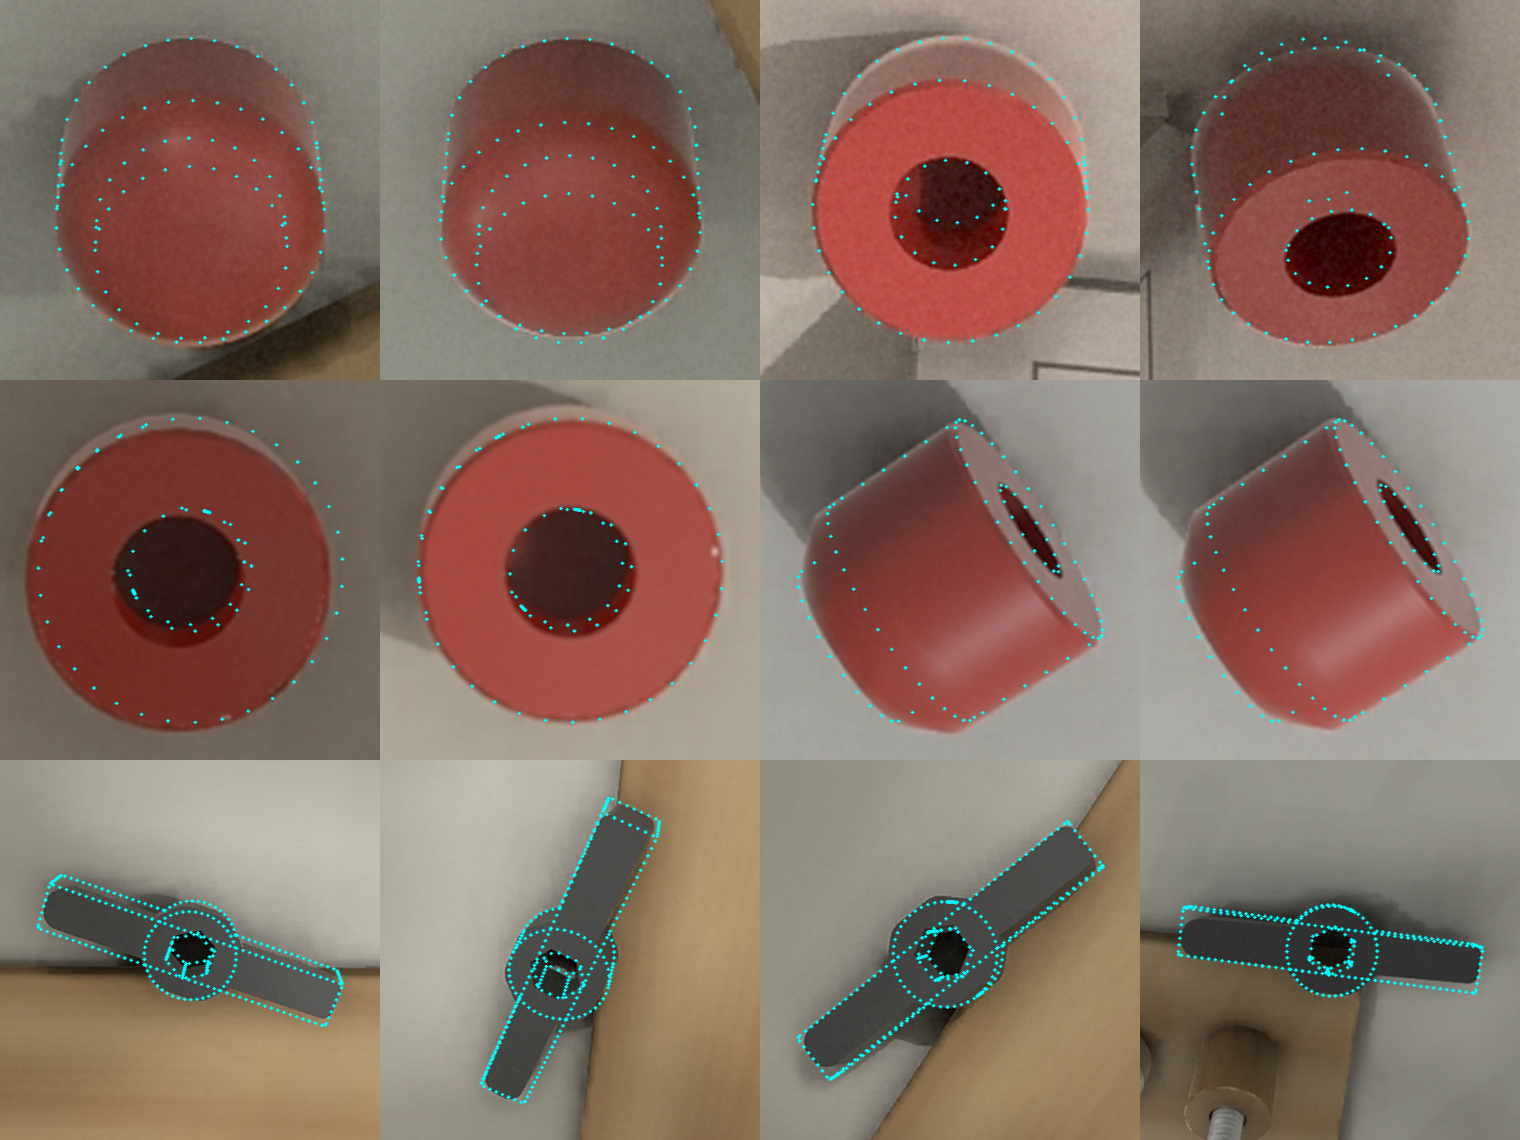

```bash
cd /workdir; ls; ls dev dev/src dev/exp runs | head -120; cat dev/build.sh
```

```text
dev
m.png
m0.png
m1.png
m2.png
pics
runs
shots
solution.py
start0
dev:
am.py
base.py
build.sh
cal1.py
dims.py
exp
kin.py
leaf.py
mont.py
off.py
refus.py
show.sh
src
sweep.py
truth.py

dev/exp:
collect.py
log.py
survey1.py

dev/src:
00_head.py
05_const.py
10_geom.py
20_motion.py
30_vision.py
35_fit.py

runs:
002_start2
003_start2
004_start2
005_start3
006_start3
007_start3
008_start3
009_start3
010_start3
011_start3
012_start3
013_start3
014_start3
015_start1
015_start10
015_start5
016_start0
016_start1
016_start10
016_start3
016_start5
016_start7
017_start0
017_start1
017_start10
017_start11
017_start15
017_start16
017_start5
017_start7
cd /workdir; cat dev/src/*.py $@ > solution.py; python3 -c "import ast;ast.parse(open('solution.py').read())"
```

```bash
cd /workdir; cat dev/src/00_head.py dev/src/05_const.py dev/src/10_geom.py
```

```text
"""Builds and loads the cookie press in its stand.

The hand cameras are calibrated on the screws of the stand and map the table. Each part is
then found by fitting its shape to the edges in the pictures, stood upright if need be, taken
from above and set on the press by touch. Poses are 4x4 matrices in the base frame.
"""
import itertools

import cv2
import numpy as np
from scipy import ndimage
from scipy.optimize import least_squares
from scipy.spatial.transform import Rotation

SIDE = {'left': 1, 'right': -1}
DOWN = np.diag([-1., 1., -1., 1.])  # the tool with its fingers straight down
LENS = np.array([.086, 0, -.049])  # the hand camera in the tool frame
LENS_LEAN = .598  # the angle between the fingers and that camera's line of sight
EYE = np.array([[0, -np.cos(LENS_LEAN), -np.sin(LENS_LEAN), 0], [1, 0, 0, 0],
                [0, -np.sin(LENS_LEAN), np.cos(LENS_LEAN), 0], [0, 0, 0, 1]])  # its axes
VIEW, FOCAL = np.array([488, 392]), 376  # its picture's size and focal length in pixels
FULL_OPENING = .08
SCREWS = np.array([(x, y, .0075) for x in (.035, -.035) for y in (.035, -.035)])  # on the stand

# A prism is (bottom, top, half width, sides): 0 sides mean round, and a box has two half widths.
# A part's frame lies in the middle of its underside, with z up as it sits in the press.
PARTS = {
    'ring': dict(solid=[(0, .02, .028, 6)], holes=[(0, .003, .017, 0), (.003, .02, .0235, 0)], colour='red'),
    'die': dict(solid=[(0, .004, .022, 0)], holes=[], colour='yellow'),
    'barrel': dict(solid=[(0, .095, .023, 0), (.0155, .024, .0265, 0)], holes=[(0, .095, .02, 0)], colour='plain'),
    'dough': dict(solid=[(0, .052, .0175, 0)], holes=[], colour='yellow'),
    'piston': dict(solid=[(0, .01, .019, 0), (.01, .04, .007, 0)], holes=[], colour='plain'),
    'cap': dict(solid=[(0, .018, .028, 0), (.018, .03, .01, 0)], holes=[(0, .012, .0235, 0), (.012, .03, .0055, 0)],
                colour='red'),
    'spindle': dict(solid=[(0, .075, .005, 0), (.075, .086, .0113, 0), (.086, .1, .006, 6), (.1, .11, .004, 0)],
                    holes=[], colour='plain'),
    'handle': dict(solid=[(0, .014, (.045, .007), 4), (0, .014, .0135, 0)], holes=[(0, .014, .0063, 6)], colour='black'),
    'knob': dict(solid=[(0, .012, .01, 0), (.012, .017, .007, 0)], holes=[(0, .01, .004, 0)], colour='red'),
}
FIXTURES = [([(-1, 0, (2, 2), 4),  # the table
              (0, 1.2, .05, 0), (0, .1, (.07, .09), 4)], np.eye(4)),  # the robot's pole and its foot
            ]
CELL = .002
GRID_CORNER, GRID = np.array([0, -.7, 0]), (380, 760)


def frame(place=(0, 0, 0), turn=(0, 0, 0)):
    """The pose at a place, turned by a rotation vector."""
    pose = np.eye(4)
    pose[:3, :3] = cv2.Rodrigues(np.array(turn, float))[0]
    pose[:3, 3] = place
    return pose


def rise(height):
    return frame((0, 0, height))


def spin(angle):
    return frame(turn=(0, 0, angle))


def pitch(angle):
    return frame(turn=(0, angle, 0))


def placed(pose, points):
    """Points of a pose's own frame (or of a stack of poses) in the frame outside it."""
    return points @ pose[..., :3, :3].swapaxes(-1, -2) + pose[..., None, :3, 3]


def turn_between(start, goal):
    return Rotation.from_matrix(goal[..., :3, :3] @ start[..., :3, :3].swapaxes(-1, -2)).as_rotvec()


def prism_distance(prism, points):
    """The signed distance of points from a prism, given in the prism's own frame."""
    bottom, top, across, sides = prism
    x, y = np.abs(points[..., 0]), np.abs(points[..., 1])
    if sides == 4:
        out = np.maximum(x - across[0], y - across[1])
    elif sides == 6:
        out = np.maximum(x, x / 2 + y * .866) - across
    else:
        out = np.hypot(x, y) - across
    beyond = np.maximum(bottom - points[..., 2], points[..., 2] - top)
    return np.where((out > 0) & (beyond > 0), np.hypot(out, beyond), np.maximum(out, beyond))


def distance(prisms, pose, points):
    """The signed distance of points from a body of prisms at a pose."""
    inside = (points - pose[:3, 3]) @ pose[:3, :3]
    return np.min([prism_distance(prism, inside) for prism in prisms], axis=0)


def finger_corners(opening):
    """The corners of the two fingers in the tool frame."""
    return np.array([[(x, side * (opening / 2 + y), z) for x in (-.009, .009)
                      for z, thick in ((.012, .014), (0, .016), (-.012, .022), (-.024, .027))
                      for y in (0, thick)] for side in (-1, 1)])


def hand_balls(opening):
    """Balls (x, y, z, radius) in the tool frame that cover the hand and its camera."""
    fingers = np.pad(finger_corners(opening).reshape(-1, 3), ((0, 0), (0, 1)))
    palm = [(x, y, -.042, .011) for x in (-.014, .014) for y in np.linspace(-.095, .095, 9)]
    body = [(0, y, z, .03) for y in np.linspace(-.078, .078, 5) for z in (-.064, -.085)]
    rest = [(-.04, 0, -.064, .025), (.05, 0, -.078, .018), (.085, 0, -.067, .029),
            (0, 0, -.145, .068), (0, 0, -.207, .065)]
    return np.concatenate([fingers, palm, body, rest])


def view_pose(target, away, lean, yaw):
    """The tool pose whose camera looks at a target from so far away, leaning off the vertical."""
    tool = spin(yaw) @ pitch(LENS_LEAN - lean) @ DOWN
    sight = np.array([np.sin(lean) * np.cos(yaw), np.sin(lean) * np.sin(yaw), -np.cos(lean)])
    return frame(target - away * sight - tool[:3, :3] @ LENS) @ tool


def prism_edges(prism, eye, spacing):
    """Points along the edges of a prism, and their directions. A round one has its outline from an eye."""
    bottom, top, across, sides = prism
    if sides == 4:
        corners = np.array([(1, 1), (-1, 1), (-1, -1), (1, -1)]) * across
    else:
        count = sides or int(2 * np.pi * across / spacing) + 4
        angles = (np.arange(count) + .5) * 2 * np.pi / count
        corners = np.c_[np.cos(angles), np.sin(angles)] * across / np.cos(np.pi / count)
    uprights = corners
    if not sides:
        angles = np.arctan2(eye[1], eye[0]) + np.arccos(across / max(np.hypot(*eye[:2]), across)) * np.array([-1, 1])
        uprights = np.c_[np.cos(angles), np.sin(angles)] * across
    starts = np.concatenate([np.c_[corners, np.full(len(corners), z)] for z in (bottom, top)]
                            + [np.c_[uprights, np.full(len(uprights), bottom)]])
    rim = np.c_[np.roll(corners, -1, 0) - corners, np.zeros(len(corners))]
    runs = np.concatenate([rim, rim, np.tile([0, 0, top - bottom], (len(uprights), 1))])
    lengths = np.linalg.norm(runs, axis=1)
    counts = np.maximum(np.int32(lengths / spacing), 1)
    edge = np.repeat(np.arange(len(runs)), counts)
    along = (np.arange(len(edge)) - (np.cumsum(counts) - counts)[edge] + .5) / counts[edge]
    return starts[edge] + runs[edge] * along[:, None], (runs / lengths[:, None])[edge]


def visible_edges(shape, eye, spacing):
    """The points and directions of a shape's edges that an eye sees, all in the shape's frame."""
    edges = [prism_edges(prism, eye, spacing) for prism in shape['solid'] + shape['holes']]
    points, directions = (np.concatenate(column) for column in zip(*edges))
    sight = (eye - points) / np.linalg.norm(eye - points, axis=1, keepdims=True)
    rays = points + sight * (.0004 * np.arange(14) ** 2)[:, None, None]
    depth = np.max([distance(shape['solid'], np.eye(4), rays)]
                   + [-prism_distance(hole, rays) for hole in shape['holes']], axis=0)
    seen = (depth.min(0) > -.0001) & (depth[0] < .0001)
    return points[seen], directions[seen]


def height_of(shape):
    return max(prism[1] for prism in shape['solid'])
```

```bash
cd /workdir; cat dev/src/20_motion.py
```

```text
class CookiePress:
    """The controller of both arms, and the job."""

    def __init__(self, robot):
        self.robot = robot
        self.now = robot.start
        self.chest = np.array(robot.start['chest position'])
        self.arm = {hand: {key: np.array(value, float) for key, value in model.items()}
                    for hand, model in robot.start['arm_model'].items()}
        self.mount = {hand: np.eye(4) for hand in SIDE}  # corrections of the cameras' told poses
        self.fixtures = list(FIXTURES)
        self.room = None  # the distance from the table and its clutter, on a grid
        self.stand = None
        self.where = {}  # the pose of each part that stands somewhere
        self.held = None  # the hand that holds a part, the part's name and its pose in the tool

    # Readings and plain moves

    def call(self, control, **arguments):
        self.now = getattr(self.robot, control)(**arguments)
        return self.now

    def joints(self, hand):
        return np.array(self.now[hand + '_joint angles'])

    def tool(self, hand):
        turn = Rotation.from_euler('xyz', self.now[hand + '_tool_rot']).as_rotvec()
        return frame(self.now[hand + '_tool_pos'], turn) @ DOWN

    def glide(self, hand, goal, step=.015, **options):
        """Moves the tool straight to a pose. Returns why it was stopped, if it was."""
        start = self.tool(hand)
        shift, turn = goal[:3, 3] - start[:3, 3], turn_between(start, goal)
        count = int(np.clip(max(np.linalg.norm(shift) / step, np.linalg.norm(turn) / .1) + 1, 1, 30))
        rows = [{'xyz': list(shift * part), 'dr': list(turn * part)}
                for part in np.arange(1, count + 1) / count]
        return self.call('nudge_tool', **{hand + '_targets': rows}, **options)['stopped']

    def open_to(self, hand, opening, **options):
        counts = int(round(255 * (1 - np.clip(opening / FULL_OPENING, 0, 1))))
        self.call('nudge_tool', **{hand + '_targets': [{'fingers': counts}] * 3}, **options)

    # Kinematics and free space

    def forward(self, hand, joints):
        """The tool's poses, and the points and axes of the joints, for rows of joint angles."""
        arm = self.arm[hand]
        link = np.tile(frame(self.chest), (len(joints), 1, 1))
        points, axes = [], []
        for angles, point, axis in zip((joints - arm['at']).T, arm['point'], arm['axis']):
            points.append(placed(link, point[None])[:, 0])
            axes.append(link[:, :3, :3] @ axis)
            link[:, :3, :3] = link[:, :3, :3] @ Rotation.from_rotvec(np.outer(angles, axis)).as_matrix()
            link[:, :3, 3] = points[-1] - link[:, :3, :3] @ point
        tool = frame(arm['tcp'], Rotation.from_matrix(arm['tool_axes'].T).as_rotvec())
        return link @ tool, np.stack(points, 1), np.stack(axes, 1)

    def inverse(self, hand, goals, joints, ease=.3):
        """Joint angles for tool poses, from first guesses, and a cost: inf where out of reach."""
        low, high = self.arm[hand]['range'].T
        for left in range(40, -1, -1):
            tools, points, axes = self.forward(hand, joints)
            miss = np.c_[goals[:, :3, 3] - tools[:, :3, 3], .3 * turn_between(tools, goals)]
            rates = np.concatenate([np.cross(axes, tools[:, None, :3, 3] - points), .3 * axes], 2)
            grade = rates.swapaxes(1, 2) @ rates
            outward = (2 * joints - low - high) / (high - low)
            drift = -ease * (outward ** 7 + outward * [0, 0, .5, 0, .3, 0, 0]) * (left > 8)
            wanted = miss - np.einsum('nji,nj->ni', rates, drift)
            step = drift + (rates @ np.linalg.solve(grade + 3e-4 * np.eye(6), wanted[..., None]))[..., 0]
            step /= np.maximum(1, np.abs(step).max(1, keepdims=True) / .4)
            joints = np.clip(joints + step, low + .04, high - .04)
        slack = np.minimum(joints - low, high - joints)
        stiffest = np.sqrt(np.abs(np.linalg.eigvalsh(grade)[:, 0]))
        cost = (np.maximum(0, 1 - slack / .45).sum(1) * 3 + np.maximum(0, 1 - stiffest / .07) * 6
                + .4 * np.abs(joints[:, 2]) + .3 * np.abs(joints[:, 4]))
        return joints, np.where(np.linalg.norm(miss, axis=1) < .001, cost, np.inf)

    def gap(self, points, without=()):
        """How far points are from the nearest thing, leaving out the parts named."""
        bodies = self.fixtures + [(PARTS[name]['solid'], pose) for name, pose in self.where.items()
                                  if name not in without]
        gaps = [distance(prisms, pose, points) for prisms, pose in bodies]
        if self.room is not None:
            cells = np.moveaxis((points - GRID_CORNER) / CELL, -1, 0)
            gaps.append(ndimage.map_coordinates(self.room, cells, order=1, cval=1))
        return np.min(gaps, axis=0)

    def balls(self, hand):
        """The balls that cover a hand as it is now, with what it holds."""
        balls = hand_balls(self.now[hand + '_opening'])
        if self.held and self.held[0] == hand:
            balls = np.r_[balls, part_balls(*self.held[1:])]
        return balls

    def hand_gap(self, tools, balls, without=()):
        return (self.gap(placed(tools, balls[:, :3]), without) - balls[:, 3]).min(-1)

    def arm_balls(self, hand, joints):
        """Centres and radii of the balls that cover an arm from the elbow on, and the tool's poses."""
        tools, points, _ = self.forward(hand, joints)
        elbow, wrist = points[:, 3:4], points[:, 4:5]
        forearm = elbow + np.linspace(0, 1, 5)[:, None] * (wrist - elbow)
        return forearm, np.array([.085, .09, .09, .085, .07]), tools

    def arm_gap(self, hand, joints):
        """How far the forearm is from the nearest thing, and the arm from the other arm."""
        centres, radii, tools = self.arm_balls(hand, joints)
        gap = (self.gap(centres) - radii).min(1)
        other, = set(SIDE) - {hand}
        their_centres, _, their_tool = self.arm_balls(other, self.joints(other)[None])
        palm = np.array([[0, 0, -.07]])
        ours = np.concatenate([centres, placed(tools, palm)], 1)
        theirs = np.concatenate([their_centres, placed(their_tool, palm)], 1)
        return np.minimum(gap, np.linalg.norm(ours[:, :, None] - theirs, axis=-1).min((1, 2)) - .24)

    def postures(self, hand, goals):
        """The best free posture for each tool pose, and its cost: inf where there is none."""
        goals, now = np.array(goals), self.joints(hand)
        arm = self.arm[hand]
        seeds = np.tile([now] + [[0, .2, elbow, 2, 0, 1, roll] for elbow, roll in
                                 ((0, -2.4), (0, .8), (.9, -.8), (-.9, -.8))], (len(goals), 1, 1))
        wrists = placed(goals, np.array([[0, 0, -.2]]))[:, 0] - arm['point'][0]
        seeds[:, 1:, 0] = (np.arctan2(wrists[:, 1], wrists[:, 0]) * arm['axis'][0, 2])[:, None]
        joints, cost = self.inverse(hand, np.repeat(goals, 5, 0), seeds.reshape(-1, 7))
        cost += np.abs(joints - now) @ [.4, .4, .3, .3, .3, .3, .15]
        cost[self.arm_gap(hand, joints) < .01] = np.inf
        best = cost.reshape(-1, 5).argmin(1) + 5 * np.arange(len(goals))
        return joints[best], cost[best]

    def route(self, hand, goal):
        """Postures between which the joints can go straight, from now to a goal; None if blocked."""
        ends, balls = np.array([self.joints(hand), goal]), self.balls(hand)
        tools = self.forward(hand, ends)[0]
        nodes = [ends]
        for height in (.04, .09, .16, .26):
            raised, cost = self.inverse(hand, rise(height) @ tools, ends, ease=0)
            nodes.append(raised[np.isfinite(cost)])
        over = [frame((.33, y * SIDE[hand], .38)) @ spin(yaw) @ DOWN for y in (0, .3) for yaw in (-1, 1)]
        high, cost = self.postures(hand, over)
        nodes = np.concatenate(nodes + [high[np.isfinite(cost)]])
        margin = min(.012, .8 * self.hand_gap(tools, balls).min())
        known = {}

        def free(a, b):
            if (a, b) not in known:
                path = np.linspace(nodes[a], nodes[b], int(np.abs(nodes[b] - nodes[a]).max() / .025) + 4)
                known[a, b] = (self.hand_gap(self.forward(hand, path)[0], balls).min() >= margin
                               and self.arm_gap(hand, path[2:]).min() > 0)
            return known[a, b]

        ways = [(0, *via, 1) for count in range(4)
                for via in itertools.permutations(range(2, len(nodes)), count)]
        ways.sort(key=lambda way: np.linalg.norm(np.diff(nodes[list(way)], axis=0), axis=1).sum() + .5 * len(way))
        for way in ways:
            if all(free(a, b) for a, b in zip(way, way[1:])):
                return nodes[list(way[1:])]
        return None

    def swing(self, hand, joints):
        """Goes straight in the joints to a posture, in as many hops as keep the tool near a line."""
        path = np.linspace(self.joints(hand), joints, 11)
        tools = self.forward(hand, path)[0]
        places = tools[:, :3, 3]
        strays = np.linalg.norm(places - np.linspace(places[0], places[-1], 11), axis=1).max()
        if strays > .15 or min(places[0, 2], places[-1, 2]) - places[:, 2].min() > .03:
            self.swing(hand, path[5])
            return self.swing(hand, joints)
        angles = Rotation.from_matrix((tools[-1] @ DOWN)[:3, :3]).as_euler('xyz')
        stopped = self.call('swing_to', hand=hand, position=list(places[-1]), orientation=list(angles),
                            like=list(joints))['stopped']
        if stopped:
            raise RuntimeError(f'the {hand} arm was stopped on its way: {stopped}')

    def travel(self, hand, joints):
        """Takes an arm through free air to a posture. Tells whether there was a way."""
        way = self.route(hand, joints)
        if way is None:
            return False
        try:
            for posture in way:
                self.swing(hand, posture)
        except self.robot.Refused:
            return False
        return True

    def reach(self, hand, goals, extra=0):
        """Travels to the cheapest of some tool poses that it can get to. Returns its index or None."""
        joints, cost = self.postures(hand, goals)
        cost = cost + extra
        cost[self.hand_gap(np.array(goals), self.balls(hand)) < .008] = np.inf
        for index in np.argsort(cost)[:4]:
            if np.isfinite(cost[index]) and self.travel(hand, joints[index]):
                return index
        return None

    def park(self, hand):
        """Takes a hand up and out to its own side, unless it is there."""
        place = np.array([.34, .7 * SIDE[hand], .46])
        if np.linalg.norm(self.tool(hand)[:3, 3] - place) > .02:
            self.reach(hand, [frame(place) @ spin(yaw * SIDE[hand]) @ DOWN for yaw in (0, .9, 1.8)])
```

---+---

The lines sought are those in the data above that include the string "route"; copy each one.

    def route(self, hand, goal):
        way = self.route(hand, joints)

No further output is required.